5. DROUGHT:

U.S. water levels drop despite cold weather

Published:

Low water levels in streams and groundwater reservoirs amid cold weather are evidence of a "hidden drought," whose true impacts will be apparent next spring.

Water reservoirs, stock ponds and underground aquifers, especially in the Southeast, are depleted in a time when the late fall weather should be recharging them, said Eric Luebehusen, a climatologist with the Agriculture Department and author of this week's Drought Monitor. The Southeast's area covered in moderate-to-exceptional drought increased by nearly 52 percent in the past week, despite cooler-than-normal weather.

Because most of the year's crops have been harvested and municipal water use is lower, residents of the region may not see the drastic results of the drought until next year.

"Wintertime drought is always difficult for us to quantify," Luebehusen said. "The immediate 'wow' impacts aren't as pronounced."

Although it is not noticeable from the weather, "it's kind of going on right beneath your feet," said Mark Svoboda, a climatologist with the National Drought Mitigation Center at the University of Nebraska, Lincoln.

Overall, temperatures have remained normal or below normal east of the Mississippi River, according to the Drought Monitor. This is also the driest time of year for most of the area east of the Mississippi and the Rockies, Svoboda said.

"Those impacts will be ready to emerge first thing in the spring," he said. Because the cool weather keeps the evaporation rate low, even a little moisture can go a long way in the dry winter.

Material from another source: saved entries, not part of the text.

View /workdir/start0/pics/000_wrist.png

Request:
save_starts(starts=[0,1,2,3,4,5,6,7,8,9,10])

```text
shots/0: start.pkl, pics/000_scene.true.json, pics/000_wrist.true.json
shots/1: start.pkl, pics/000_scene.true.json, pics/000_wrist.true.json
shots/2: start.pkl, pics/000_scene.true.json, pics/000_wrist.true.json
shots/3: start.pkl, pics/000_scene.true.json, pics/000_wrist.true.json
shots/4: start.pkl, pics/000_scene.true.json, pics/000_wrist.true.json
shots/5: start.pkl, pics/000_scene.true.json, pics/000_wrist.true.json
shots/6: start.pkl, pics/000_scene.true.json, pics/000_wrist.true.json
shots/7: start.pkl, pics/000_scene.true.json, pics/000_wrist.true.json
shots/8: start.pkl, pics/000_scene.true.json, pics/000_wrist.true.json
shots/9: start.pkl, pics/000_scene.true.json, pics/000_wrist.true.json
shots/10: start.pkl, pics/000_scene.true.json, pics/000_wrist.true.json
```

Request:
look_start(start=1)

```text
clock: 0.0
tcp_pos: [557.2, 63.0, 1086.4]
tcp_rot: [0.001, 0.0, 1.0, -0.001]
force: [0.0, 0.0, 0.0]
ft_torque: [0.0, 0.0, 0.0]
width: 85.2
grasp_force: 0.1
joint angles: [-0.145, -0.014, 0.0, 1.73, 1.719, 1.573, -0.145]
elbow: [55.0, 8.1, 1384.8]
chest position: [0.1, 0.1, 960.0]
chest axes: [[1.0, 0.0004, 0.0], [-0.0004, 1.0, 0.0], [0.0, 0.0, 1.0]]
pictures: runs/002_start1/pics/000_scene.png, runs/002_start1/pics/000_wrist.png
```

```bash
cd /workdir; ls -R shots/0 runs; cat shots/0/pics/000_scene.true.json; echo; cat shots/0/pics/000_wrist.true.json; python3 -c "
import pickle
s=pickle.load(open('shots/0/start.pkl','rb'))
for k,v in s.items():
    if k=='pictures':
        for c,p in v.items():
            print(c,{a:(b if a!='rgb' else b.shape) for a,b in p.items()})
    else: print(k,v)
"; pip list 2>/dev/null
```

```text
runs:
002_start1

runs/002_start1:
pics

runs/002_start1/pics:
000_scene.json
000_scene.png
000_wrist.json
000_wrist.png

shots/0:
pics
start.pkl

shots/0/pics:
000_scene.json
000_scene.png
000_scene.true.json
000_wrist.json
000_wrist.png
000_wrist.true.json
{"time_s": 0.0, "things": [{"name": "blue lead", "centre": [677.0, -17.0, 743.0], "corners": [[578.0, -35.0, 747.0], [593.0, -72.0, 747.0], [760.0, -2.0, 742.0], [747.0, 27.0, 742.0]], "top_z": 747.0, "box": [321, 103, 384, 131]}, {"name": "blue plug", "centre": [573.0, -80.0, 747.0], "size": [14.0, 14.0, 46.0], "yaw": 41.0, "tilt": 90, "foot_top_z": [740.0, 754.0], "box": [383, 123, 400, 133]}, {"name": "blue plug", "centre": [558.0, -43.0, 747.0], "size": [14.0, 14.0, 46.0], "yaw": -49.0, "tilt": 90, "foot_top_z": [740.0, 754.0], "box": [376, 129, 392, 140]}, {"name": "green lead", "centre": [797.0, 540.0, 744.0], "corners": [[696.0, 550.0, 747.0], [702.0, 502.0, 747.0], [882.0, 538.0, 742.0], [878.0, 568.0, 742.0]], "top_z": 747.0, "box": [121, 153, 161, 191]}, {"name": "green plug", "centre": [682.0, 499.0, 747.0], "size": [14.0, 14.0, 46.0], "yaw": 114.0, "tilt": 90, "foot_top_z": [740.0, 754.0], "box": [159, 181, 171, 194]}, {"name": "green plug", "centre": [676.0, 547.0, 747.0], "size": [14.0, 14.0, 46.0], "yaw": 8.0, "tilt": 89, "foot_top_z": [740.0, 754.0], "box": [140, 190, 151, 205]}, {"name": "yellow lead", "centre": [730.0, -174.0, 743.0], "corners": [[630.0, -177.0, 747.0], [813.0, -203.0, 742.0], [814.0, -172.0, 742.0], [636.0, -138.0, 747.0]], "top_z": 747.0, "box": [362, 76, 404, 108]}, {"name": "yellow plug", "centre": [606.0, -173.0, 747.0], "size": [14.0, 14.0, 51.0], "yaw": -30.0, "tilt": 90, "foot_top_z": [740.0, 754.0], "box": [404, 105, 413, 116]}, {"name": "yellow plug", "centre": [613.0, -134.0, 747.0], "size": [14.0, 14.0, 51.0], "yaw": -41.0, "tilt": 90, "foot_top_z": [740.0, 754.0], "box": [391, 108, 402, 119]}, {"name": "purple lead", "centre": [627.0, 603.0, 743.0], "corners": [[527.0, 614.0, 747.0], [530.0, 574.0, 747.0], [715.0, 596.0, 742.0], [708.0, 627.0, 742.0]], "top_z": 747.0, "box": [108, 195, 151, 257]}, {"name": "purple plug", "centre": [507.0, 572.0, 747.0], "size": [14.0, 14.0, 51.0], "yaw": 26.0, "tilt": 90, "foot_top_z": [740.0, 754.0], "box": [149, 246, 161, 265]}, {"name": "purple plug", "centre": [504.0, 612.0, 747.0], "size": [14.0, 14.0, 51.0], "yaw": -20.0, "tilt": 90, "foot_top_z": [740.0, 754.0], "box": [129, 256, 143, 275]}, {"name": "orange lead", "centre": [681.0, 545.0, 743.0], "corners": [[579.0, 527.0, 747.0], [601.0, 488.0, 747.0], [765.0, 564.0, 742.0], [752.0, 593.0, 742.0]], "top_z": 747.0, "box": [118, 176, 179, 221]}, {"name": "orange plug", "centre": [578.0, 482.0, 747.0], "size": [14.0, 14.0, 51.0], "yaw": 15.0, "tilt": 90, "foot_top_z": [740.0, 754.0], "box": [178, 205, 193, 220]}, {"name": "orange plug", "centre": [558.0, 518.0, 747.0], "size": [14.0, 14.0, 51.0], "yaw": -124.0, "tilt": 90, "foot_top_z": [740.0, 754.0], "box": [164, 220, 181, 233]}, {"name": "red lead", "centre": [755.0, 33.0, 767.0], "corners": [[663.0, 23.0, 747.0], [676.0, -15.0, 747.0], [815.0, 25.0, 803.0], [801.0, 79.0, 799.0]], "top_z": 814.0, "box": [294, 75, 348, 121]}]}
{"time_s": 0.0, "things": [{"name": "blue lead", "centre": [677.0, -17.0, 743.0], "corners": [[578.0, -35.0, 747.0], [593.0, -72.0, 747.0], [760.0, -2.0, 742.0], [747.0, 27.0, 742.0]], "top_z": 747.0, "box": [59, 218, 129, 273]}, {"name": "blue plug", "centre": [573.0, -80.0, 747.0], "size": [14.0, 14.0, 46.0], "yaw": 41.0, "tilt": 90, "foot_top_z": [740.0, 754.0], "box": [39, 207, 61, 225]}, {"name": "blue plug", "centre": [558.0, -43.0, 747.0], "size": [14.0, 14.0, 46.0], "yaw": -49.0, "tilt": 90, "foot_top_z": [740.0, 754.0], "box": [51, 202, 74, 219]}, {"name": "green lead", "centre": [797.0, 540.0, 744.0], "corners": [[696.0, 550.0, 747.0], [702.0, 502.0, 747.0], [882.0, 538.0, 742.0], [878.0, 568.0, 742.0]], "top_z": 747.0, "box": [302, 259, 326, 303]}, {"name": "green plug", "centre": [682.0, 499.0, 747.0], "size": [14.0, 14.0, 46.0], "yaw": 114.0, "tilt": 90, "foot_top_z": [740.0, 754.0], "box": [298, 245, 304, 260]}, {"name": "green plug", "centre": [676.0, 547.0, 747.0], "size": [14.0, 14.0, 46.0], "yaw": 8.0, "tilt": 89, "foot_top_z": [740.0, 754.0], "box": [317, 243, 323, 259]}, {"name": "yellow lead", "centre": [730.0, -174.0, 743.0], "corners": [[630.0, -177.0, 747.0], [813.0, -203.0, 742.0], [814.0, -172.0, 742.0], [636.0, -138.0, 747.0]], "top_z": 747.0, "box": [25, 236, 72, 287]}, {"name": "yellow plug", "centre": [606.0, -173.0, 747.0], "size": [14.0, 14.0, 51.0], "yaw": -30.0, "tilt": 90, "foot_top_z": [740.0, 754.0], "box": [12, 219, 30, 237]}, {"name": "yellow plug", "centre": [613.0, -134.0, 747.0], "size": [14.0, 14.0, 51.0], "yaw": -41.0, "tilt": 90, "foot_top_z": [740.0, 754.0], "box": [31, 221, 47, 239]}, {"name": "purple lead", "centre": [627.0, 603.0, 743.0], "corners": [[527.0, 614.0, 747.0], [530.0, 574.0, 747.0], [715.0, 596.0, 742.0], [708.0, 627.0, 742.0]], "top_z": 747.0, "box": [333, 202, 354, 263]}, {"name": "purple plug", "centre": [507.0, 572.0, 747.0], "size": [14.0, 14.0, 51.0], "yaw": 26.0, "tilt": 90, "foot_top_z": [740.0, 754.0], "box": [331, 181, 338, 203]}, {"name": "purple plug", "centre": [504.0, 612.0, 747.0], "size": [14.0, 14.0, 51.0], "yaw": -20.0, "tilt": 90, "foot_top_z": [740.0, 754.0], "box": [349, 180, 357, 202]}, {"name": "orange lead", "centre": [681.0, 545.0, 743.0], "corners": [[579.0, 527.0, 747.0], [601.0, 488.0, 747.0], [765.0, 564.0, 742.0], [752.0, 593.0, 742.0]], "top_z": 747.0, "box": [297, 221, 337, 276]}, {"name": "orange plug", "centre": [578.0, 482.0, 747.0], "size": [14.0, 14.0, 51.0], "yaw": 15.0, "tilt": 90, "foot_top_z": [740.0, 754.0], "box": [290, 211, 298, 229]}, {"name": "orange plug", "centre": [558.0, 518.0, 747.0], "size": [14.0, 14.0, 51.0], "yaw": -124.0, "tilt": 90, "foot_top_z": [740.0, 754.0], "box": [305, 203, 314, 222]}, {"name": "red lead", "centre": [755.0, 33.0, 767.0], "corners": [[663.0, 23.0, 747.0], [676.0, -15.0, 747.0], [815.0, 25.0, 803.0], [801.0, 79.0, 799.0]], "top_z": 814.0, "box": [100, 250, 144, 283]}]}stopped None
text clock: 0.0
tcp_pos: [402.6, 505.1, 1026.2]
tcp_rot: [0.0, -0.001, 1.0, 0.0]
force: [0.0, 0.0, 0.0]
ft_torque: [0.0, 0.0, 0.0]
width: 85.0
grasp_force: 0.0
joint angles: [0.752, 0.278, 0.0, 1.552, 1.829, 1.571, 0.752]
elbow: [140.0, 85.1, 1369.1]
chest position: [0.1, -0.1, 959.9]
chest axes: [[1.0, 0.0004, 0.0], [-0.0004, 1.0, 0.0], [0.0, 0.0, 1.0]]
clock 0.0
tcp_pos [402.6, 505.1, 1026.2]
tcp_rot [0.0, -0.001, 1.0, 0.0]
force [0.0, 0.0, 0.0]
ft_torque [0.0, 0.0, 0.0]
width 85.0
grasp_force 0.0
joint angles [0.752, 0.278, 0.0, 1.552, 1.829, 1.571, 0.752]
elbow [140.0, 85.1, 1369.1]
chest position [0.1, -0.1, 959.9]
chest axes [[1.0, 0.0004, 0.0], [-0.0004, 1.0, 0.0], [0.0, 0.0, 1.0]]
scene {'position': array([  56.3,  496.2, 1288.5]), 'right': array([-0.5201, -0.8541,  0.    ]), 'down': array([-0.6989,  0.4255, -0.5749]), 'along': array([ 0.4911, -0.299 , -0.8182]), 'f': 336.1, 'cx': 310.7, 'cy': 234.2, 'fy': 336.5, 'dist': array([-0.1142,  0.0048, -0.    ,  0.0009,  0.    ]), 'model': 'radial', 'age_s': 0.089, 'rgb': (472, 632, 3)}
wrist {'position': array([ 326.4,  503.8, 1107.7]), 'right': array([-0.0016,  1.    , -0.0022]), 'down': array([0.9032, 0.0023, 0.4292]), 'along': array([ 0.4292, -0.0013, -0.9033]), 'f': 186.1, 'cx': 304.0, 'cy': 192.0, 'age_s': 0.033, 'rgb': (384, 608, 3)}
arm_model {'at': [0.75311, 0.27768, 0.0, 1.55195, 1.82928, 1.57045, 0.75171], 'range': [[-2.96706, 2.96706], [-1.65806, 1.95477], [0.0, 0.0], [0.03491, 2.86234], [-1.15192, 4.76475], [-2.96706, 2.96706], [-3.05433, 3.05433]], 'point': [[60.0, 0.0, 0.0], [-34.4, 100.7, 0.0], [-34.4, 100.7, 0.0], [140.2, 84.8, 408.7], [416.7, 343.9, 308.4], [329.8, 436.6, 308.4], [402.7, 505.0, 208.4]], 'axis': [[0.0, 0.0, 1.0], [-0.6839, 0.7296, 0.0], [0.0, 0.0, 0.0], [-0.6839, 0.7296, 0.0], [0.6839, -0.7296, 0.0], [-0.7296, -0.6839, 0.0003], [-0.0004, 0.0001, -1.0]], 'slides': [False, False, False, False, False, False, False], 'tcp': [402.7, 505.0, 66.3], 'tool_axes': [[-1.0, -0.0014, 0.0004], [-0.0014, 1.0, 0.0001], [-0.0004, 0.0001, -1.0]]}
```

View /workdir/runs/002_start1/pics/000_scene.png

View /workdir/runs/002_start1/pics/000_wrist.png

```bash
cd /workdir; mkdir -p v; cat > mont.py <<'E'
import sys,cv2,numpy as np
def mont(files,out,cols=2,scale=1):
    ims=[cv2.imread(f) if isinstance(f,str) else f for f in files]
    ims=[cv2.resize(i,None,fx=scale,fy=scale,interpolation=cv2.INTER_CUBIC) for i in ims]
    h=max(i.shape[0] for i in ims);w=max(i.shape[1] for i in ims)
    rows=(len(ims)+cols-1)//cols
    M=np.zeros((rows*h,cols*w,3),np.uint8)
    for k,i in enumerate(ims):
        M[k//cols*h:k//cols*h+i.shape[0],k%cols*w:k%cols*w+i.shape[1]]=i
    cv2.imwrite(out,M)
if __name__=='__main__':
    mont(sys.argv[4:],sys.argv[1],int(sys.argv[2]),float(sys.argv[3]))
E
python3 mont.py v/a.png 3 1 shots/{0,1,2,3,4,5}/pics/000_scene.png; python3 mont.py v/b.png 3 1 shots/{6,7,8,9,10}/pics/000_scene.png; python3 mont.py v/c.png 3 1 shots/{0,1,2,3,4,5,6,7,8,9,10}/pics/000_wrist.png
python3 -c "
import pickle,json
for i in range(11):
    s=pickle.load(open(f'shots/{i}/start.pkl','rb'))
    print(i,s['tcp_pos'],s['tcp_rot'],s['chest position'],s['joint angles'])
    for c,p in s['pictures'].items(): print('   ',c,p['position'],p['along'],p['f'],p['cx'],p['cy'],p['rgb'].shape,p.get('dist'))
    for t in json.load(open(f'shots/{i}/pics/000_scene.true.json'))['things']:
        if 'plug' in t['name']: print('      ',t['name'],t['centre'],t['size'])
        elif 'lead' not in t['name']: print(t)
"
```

"That's the time you can have the most effective recovery from drought," he said.

Now you don't see it (but you will)

Last winter, the Great Plains states were afflicted with drought as the cold rolled in, but farmers were fortunate enough to save the winter wheat crop with a few well-timed rains. This year, farmers are worried that good luck may not strike twice (ClimateWire, Nov. 26).

Although no weather event can be linked directly to climate change, the length and intensity of this year's drought, along with Superstorm Sandy, has rekindled the discussion of adapting to a future of weird weather.

A good snowpack this winter will be critical for ensuring the recharge of groundwater aquifers and streams, Svoboda said, in the East as well as in the Rockies. Hopes for a wet El Niño weather pattern have fizzled, as the Midwest and Southeast drought zones remain in a neutral weather pattern.

With the exception of west-central Alabama, rainfall over the past two months has been less than 50 percent than normal. Stream flows from the Carolinas to northern Florida are in the bottom fifth percentile, according to the Drought Monitor.

Although a low water table may not affect plants and landscapes in the first months out of winter dormancy, the effects will come soon after, Luebehusen said. "Initially they grow fine," he said of vegetation. "In a month or two, if you haven't seen any recent rainfall, then you start to see it."

Stream flows around the Vermont-New Hampshire border and southern Virginia are rapidly declining while the weather remains cool.

The Apalachicola-Flint River Basin is especially low, said Georgia state climatologist Bill Murphey. The basin is an important supply of water for Georgia, Alabama and Florida and the cause of a tri-state dispute over the past two decades.

Murphey is looking forward to the possibility of some well-timed rains in the next few weeks, aided by weather patterns coming in from the Gulf of Mexico.

"We're hoping for several good precipitation events and a steady soaking rain for Georgia," he said.